Lack of centralised control
The internet was born in an era of ‘permissionless innovation’, where the idea of giving a single body centralised control over a global, nascent technology was viewed as inherently problematic. Accordingly, regulation developed in a fragmented manner (both by jurisdiction and subject matter) and no single body has been able to effectively control content posted outside of their jurisdiction.
This meant that digital platform companies set their own standards for content in a manner often plagued by technical and philosophical challenges. In response to online harms issue, the solution in many jurisdictions is to formalise these standards into laws, and hold digital platform companies accountable for enforcing such laws. This is evident in new laws being targeted at illegal, harmful, or otherwise disreputable content. This includes content such as bullying and harassment, hate speech, fake news and terrorism.
In some respects, the proposed frameworks are merely formalising the existing role digital platform providers had assumed in the absence of regulation. However, formally allocating the regulatory burden to the private sector does not come without societal costs. Many citizens and businesses today have unparalleled access to information and markets through the internet. The resulting awareness, access and increased competition has benefited society in a number of ways. Therefore, any regulatory approach that could stifle the free flow of information needs to be considered carefully to avoid the internet becoming a platform for political ideologies or entrenching those with existing market dominance.
Balancing regulation and freedom of expression
Balancing freedom of expression and regulation of potentially harmful content is fraught. Concepts of 'unacceptable' or 'harmful' content are not static and do not have fixed legal meanings (unlike ‘illegal’ content), so it is difficult to understand and apply prohibitions against them. For example, the UK Online Harms White Paper does not have one set definition for the exact content it intends to curtail. This increases the risk of lawful content being removed without a clear reason in the name of the public good. Ultimately, this will reduce the internet’s effectiveness as a platform for communication and as an instrument for change.

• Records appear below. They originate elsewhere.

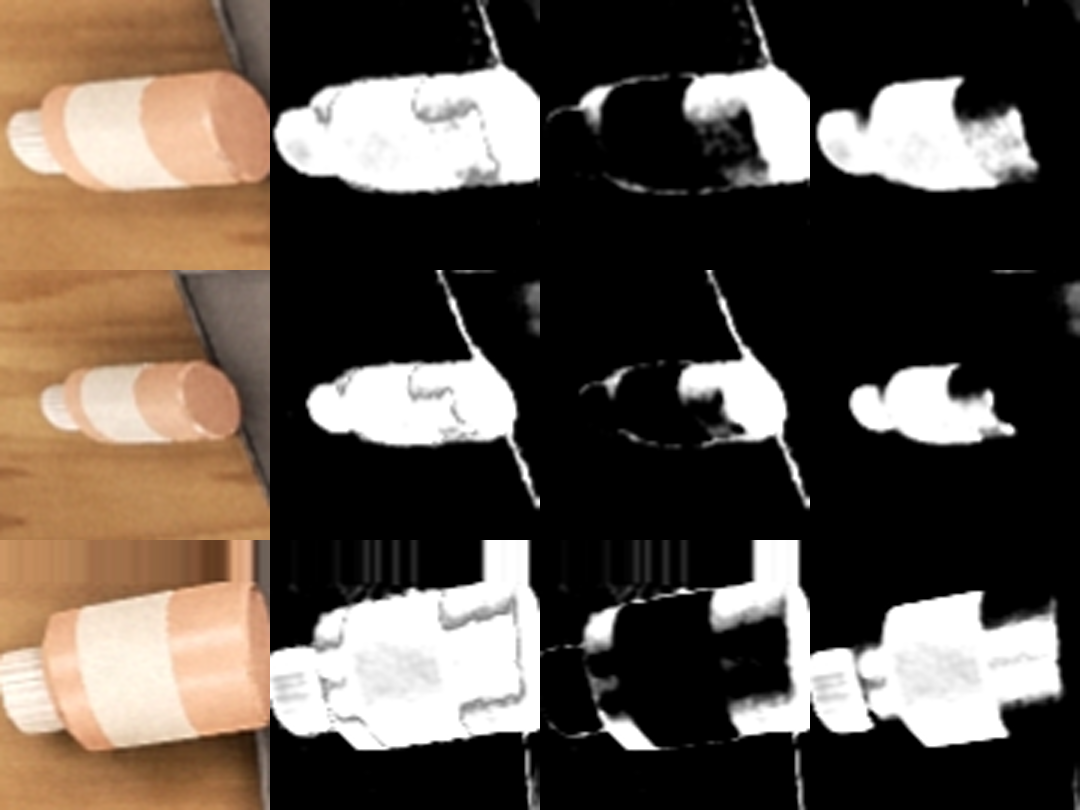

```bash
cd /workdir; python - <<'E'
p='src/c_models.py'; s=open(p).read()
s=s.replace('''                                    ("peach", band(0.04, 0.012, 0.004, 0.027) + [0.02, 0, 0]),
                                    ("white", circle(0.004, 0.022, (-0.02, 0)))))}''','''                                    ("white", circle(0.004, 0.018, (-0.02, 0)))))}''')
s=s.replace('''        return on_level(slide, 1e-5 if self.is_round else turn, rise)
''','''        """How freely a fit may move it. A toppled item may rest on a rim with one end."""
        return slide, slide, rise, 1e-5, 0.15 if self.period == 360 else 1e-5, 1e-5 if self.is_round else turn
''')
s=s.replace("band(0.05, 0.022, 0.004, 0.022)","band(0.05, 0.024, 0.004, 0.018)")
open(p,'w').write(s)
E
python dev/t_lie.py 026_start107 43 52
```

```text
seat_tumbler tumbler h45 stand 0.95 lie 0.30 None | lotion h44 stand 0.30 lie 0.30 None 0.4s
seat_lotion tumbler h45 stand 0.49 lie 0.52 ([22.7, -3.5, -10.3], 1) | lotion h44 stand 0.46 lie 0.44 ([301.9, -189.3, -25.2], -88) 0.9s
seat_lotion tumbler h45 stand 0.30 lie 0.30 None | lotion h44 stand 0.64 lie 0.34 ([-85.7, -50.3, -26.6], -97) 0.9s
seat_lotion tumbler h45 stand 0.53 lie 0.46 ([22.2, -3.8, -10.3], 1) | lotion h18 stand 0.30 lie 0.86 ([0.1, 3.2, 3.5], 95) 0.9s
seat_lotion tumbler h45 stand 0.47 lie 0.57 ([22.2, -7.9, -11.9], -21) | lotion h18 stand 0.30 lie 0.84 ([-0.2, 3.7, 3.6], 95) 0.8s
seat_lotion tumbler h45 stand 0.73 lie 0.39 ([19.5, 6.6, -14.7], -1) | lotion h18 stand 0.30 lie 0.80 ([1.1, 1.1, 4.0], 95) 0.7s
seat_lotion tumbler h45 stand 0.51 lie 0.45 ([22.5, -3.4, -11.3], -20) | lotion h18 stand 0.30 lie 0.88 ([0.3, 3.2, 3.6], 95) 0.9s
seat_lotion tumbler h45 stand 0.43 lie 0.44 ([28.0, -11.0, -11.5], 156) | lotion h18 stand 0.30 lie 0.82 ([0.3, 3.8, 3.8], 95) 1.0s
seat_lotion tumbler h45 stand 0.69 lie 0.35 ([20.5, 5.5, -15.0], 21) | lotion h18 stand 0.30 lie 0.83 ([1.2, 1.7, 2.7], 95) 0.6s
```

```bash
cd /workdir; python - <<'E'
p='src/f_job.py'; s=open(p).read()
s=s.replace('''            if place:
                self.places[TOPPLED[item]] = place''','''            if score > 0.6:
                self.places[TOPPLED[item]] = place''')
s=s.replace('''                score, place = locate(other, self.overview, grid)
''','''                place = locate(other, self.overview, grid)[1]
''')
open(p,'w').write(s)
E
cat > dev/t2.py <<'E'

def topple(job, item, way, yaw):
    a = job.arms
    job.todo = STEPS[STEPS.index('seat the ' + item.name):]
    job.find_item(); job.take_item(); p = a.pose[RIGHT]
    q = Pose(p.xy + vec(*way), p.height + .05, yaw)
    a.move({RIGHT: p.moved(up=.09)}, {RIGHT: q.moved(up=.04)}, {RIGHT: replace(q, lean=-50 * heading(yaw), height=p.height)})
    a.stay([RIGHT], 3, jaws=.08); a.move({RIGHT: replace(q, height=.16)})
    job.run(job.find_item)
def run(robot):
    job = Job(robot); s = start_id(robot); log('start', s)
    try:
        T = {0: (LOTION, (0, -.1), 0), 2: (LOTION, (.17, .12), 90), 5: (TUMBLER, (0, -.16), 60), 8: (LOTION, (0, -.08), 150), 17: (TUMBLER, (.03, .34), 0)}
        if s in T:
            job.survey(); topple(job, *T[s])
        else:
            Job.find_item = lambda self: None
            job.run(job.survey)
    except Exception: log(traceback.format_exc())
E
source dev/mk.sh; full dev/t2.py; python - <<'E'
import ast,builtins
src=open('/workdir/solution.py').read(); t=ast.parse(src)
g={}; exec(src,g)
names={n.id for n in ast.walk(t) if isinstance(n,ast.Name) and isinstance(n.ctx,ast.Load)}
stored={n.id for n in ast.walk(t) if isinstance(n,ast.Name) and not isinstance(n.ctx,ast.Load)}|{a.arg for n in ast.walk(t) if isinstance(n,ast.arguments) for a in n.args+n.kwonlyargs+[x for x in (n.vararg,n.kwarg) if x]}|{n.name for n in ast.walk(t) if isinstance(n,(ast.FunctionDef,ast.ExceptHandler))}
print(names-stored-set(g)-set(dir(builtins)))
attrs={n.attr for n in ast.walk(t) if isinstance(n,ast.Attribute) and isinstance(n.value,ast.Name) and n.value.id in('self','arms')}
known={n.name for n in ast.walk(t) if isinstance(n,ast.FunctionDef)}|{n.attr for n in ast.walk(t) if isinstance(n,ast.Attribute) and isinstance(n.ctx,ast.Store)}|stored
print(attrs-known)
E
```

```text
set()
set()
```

There is also a risk of a ‘race to the bottom’ in content regulation. Regulating individual digital platforms or jurisdictions inconsistently will only drive those wishing to post the content to other platforms or jurisdictions with lower standards. Concentrating users in these alternative platforms could reinforce 'echo chambers' of radicalism, whereby one’s pre-existing beliefs are continuously confirmed by the consumption of content from, and interaction with, people sharing those beliefs.
Finding a way forward
Relying on those with existing influence to ‘know it when they see it’ fails to adequately address the online harms problem. Freedom of speech and the right to be protected from harmful content are inherently conflicting principles. Because neither of these rights are absolute, their application requires a balancing exercise from those impartial to the outcome. Although similar arguments can be levelled at individual governments, digital platform companies cannot be considered to be impartial alternative regulators. Many of these companies will be anxious to reduce their compliance costs and risk exposure, and will accordingly take an overly cautious approach to interpreting online harms and removing content.
Instead, we see that a more collaborative framework is essential to preventing the spread of extremist or illegal content being shared online. As the internet spreads globally but governments rule locally, an approach similar to the global human rights frameworks is required. There needs to be an agreed set of rules shared between nations clarifying what is abhorrent without the influence of a particular set of customs, culture or traditions influencing what is harmful or not.
- It is crucial for digital platforms and other companies operating on the internet to be aware of the regulations on the horizon that may apply to content on their platform. Where changes are likely to impact them, this awareness and monitoring of developing regulations will also enable such companies to share their opinions in the consultation process.
- It is equally important to take a snapshot of which regulations apply now so that companies can make sure compliance measures implemented are appropriate. A state of over-compliance may be detrimental to the end user and reduce the value of the online platform as a whole.
- In order to future-proof, we recommend that attention is paid to user terms and a company’s ability to adapt quickly to new regulatory frameworks. Building an all-purpose response system following a change in regulation is more likely to result in overly restrictive take-down practices and result in user decline.
Explore our other topics
ONLINE HARMS AND ONLINE SAFETY: IS GREATER HARMONISATION ON THE HORIZON FOR AUSTRALIA?
On 11 December 2019, the Government released a discussion paper on a proposed Online Safety Act (the Proposal) for consultation. The Proposal comes only months after the adoption of the Criminal Code Amendment (Sharing of Abhorrent Violent Material) Act 2019 (Cth) (better known as the social media laws) in April 2019. It is intended to consolidate and harmonise the current legislative framework applying to online safety to ensure consistency in processes and penalties across a range of offences relating to cyberbullying, cyber abuse, image-based abuse and seriously harmful content.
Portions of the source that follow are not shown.